Girdiğim ve saniyesinde kendimi unuttuğum o araftan zorla çıktım, hoş o yeşil gözleriyle beni delercesine bakarken nasıl yaptım bilemiyorum. Bu kim barış?'' diye mırıldandım. ''Sasha o benim yardımcım'' dedi sakince, ardından ''ama aramızda hiç bir şey yok'' diye ekledi. rahatlamıştım biraz,ama barış sashayla beraber olmadığı için değil, Sasha barışla beraber olmadığı için.. Ne yapacağım hakkında en ufak bir fikrim yok, Barış, hem kocamı hem de bir kadını öldürmüştü ve benim şuanda bunlarla ilgilenecek mecalim yoktu. Zaten kalbim de duygularım da allak bullak olmuştu, nasıl bi insandan bu kadar etkilendim bilemiyorum. Barışa sevdiğim adam derdim hep öyle bahsederdim ondan ama alışkanlıktan mı yoksa gerçekten ona aşığım diye mi anlayamamıştım, sanırım alışkanlıktı çünkü, Çünkü Sasha... Biliyorum çok abarttım ama nasıl bir insan bana kocasının ve bir kadının öldürüldüğünü unutturabilirdi ki, hem de çocuğunun babası tarafından....
Bir Kaç Ay Sonra
Ortalık biraz yatıştı derken tekrar karıştı, karısını öldüren Savcı hapisten kaçmış kızı ise bizimle beraber kalıyordu, annelik yapmaya çalışıyordum Nazlı'ya. İlk tanışmamızdan sonra bir kaç kez daha görmüştüm onu.. Sasha dün bizdeydi ve Savaşın parçası olduğu kartel yüzünden başlarına iş açılmıştı, fakat kimse bana hiç bir şey demiyor beni fransız bırakıyorlardı, bazı cevapları almam lazımdı artık ve bu sayede oraya gitmeye bahanem olacaktı. Soluğu arabamda aldım, konumu Barış vermişti zaten acil durumlar için.

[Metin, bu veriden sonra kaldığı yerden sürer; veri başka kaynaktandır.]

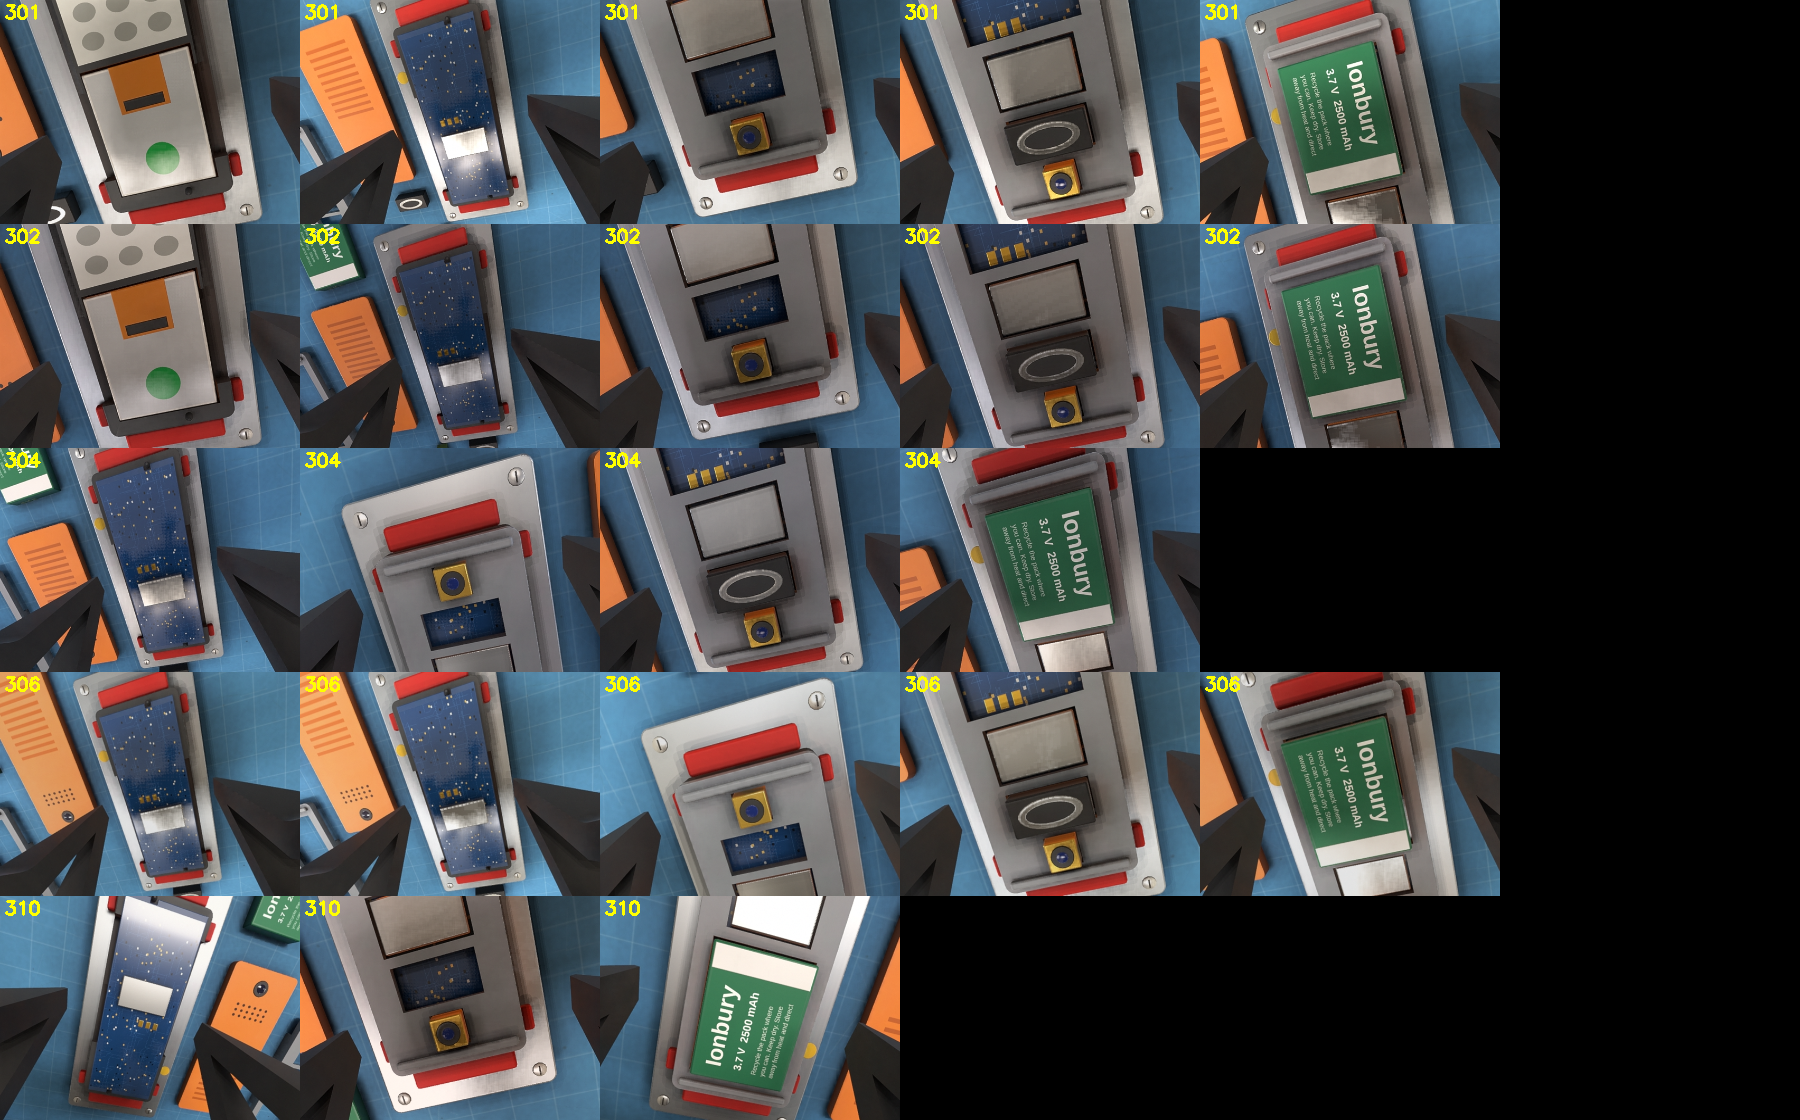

Hızlıca eve doğru yola çıktım, vardığım yer beni pek şaşırtmadı doğrusu. Kapısız siyah garajvari bir yerdi, sabırsızca garaj kapısına vurdum...
Sasha**
Bilgisayar başında kartelle ve yüzükle alakalı araştırma yapıyordum, bir şeyler bulamayınca sinirlendim ve bilgisayarı hınçla kapadım. Barışa bir sesli mesaj attım '' Beybi , kartelle de yüzükle de alakalı bir şey çıkmadı bulur bulmaz seni arıyıcam'' göndere tıkladım, tam o sırada biri hayvan gibi kapıya vurmaya başladı. Bu kim lan? Telefondan kamerayı kontrol ettim, Büge.. Sırıtıp hemen kumandayı alıp bastım. Kalçasını ve belini saran ispanyol paça yüksek bel bir pantolon giymişti, kapı yükselip yavaşça beyaz cropunu sonra da sinirle bakan simasını meydana çıkardı. Her zamanki gibi mükemmel gözüküyordu. Gülümseyip flörtöz bir şekilde adını söyledim ''Büge''..
Büge
Kapı yukarı doğru kalkıp gülümseyen Sashayı ortaya çıkardı. Her zamanki gibi siyah giyinmiş, bu kadının dolabında başka bir şey yok mu yahu? Rolümü bozmamaya çalışıyordum fakat çok zordu karşısında. Beni test edermişcesine adımı söyledi, ne kadar yakışıyordu ağzına.. Her ne kadar zorlansam da açık vermemeliydim hislerimden, kusursuzca rol yapmaya devam ettim yani ben öyle sanıyorum en azından. Açtım ağzımı yumdum gözümü " Polise gidemiyorum oğlumu alıp kaçamıyorum olayların tam içindeyim ve hiç bir şey bilmiyorum o yüzden bana neler olduğunu anlatacaksın şimdi şu anda.!" ağzımdan çıkanlara şaşırsam da o benim sert tavrımdan hoşlanmış gibiydi. Gülümseyip "doğru yere geldin" dedi, nasıl böyle karanlık birisi bu denli tatlı olabiliyordu? Beni buyur etmesini beklemeden içeri daldım, tam da hayal ettiğim gibi bi evi vardı. Bir kaç bilgisayar evin içinde motorsiklet? Abidik gubidik eşyalar bilardo masası falan filan işte tam bir psikopat ini gibi. O barda oturup içeceğini yudumlarken bende bilardo masasına oturup hınzır bir bakış attım. Olayları baştan sona özet geçti, bazı yerleri atladı ve atladığı yerler sorduğumda geçiştirdi, şaşırmadım doğrusu. Ona karşı olan tavrım sanki kocasını kıskanmış kadın gibiydi, öyle de olmalıydı. Beni anlamasına izin veremezdim. Ama onu baştan çıkarmamaya çalışmak çok zordu, düşünmeden attığım bakışlar, ağzımdan çıkan kelimeler kendimi kontrol edemiyordum. Barışın yanında ne yaptığını sorunca, "senin yaptığını yapıyorum" diyerek göz kırptı. "Ne nasıl yani" Gerçekten de anlamamıştım ve suratımdan anlaşılıyordu.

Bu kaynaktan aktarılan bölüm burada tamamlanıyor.